Thing is, I've been caught in a slump. Call it permanent writer's block. All my old stories kind of fizzled out over the year I was too busy to work on them, and I've had a hard time picking up the threads. I've been busy with school, and a bit short in the inspiration department. I've been unsure of my own ability, since, as time passes, I keep looking back at things I wrote that I thought were marvelous at the time, and realizing that they're sort of rubbish. I'm not sure I'll ever get better. Also, I don't know what I want to write. I've always thought it was YA, but now I'm not so sure. I don't know what I can write that there is room for in the publishing world. I don't know if I really believe in the current model, with a handful of names skyrocketing to fame and movie deals and the rest getting read by, like, thirteen people, half of which they're related to. Kids like me, armed with dreams and a portfolio of half-finished novels and a handful of decent short stories, are a dime a dozen. I'm not so sure my writing is ever going to get me anywhere.
That is, I wasn't so sure. But the weird thing is, things keep happening. Little things that make me feel like I'm being chastised for giving up too soon.
First, Thought Catalog published a personal essay of mine, something I submitted on a whim because I'd written it for myself and it seemed like something their readers might appreciate. Essay proceeded to do well in the likes-and-shares department - not spectacularly well, but comparatively, respectably well. And that felt pretty cool.
Then there's my English teacher. See, homeschooling, I never got any feedback on my academic writing from anyone who wasn't related to me. Wasn't really sure where I measured up in the scheme of things. But this year, my teacher (who's an utterly spectacular lady, by the way), who has nothing to gain or lose by offering her honest opinion, has given me really positive feedback. Like, "You're a natural at this, you've got grace and style, you need to keep writing," positive.
She also gave the whole class a chance at extra credit if we entered the school literary journal's quarterly writing contest. Never one to say no to seven points of extra credit for doing something I love, I entered two pieces (we could enter up to three): the short story about Vincent Van Gogh that I wrote my senior year of high school, and a new piece I'd written for a Figment prompt contest just a couple of months ago. After having entered them, I didn't give it another thought. Until the email showed up in my inbox. Both stories made it to the semi-finals. Not one or the other. Both.
And then, ehm, I won. First place.
Then there's the strangest thing. There's this subculture of Tumblr users, devoted to writing and consuming, devouring, a thing called reader-insert fan fiction.
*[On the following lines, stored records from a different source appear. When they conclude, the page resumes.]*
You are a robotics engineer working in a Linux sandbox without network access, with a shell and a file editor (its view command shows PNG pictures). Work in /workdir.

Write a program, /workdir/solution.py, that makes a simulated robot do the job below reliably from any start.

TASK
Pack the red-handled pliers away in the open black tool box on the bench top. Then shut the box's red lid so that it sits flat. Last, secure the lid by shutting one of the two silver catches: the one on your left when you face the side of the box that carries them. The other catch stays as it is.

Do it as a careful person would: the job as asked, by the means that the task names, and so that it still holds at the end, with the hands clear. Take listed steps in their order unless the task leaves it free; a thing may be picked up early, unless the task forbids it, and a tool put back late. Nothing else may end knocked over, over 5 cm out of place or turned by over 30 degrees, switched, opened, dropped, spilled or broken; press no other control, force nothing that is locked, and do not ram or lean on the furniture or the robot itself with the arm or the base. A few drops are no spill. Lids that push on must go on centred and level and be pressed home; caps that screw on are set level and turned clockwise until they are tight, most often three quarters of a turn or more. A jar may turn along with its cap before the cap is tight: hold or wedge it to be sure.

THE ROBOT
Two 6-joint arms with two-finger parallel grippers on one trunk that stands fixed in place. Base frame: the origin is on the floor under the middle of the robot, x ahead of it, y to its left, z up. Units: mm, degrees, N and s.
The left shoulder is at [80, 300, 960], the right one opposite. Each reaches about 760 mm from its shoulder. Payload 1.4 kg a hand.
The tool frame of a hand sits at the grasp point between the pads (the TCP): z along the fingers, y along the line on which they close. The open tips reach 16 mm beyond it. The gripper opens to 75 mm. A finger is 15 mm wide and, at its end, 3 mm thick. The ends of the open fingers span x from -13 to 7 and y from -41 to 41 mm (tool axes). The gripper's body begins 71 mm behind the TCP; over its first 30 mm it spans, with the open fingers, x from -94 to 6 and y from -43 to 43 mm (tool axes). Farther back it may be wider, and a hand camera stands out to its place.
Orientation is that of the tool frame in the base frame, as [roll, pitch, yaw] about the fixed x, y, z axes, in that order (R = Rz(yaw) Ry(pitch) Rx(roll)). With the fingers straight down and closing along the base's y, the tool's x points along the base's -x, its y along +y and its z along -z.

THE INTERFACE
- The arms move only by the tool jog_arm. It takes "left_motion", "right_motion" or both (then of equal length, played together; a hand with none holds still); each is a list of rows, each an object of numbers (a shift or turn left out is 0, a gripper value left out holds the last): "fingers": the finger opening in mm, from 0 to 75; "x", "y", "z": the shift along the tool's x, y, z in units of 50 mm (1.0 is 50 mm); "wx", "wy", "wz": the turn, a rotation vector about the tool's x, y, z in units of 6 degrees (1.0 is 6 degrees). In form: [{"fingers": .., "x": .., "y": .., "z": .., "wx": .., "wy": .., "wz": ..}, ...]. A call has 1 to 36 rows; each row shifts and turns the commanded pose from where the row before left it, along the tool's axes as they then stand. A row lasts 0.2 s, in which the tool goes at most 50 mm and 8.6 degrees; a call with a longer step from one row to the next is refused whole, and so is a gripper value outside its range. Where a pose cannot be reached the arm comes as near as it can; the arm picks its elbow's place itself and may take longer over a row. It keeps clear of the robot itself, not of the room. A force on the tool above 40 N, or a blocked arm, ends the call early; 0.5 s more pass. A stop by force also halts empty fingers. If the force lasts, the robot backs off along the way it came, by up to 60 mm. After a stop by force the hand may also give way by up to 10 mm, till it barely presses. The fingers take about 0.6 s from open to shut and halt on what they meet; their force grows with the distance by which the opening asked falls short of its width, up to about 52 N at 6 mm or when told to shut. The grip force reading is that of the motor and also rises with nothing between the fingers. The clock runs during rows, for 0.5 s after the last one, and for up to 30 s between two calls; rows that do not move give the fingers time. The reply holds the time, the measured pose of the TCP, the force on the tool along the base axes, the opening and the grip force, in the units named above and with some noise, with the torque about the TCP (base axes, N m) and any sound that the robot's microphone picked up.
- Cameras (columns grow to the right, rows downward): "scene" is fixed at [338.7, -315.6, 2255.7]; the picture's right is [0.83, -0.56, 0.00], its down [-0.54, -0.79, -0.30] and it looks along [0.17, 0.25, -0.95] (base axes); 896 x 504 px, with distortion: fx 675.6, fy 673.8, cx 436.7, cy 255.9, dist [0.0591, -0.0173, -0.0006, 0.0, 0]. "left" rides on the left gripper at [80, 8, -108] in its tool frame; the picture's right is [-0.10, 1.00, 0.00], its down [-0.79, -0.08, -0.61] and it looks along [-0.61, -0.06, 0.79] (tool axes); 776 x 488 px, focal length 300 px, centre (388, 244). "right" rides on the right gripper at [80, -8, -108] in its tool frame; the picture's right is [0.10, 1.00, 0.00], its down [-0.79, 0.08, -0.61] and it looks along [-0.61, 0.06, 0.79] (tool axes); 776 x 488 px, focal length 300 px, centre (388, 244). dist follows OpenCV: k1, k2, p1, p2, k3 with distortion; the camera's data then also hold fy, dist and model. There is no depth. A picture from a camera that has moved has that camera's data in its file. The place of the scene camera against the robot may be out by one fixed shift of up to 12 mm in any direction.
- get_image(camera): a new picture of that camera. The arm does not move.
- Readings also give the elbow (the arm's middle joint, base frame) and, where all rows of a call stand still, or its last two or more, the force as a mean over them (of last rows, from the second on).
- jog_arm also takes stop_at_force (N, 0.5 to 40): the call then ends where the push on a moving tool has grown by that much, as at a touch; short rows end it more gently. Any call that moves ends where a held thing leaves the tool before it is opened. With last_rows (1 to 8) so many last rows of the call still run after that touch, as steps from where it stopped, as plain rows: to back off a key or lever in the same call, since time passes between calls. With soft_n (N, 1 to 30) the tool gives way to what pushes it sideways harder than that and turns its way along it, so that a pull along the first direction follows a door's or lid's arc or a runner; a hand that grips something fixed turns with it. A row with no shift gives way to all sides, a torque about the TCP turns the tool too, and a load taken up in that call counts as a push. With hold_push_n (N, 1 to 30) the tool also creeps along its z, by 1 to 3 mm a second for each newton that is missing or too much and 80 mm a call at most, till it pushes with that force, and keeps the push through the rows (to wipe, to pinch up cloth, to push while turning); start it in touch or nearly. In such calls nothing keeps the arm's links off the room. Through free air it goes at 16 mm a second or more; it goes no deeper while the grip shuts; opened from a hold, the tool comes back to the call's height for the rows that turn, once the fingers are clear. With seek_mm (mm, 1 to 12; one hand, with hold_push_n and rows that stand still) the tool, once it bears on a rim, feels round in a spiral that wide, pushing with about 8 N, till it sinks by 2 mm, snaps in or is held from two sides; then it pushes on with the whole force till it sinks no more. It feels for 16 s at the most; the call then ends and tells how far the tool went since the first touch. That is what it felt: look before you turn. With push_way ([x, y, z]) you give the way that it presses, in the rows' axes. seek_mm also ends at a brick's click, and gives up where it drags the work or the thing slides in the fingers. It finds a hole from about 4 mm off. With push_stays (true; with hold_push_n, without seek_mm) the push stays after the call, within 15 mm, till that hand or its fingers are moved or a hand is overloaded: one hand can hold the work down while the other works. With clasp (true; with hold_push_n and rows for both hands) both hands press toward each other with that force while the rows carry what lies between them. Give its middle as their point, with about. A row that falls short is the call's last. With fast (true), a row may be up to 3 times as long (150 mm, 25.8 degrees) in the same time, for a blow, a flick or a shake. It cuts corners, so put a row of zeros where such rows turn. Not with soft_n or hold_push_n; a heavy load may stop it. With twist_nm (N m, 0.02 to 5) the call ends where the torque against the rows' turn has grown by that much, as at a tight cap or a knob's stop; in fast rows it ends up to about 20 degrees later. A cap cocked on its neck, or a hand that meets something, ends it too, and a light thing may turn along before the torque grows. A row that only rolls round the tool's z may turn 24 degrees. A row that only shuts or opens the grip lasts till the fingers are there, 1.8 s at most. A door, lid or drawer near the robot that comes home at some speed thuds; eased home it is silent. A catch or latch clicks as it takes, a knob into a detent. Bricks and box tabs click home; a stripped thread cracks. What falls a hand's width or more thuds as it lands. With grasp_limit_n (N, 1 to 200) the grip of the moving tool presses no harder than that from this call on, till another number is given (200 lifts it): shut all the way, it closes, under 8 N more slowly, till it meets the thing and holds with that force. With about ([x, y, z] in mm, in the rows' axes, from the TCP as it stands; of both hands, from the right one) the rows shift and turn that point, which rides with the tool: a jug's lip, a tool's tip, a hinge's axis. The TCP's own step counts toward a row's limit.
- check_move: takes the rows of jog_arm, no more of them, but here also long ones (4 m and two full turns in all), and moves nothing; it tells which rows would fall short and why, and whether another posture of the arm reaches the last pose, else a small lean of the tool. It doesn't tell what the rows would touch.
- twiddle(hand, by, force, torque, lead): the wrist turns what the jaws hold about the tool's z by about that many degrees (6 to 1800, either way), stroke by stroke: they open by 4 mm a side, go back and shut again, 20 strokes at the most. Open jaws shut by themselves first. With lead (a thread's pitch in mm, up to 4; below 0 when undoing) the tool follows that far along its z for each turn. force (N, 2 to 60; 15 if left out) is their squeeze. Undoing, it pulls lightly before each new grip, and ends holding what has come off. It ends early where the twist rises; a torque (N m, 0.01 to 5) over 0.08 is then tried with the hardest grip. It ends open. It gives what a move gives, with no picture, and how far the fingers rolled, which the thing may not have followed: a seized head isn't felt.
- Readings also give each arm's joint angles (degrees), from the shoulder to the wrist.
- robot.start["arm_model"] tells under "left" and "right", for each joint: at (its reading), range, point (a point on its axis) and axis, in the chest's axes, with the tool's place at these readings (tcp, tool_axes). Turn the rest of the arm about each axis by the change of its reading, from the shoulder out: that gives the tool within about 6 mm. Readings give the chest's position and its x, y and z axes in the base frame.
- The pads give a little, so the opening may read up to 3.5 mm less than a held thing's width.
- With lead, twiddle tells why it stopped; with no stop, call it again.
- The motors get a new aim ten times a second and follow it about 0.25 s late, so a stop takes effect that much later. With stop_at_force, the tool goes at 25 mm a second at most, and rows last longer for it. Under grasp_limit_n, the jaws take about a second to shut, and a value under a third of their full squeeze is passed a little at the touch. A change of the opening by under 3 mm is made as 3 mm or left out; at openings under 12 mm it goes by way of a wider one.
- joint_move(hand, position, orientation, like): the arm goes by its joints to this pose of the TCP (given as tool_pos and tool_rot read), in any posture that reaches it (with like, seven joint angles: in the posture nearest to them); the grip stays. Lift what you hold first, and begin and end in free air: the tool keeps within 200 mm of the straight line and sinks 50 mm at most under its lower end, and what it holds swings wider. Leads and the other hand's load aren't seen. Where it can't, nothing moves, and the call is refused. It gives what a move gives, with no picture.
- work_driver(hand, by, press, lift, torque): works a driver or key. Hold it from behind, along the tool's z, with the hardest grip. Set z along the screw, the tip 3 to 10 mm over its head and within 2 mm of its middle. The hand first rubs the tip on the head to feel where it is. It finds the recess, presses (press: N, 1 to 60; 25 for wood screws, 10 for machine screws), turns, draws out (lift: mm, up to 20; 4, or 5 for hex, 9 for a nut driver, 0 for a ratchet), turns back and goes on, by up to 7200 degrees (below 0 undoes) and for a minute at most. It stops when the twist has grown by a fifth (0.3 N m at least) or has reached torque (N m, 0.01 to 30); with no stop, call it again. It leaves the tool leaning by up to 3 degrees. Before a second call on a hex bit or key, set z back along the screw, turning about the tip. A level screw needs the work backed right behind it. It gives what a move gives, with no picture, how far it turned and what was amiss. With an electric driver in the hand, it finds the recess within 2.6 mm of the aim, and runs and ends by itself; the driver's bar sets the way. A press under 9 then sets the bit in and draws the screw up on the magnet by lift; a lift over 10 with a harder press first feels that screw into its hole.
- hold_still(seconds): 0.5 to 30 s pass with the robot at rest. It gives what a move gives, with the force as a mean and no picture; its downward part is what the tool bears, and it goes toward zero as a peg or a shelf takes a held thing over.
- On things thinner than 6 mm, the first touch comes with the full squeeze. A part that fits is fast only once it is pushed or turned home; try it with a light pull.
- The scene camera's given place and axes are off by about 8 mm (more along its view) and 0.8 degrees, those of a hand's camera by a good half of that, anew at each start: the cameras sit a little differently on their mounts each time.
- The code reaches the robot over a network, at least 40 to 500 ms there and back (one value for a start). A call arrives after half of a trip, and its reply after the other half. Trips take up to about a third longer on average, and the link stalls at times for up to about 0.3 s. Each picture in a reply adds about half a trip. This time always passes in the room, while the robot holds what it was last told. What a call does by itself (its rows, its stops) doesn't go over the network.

It's written about characters or celebrities, but with the "reader" acting as a character in the story. It's written in the second person. Have you ever tried to sustain writing in the second person? Ugh. But anyway, I stumbled across this subculture one day, and I wondered if I could do it. If I could pull it off. Second person, yes. Also, writing to a very specific audience. Screw up the characterization of the character you're working with, and you find yourself with angry fangirls on your hands. Also, for a reader to allow you to recruit them into your story requires trust, which you break if you take the reader-character too far into its own personality. Any reader has to be able, not only to identify with, but become this character. This character has to be literally everyone who reads it, not only as they are, but as they'd like to see themselves. Egos are funny things. Is it great, high literature? No. If Really Great Literature is a four-course meal, this brand of fan fiction is, like, chocolate and morphine. But it's a challenge, and it's fun, and it requires minimal commitment. Even by the standards of the blog I submitted it to, it's been popular. I'm going to have to finish the story.
So, I guess, the girl still writes. What does that look like? No clue. Zip. Zilch. Nada. But, erm, I guess we'll find out.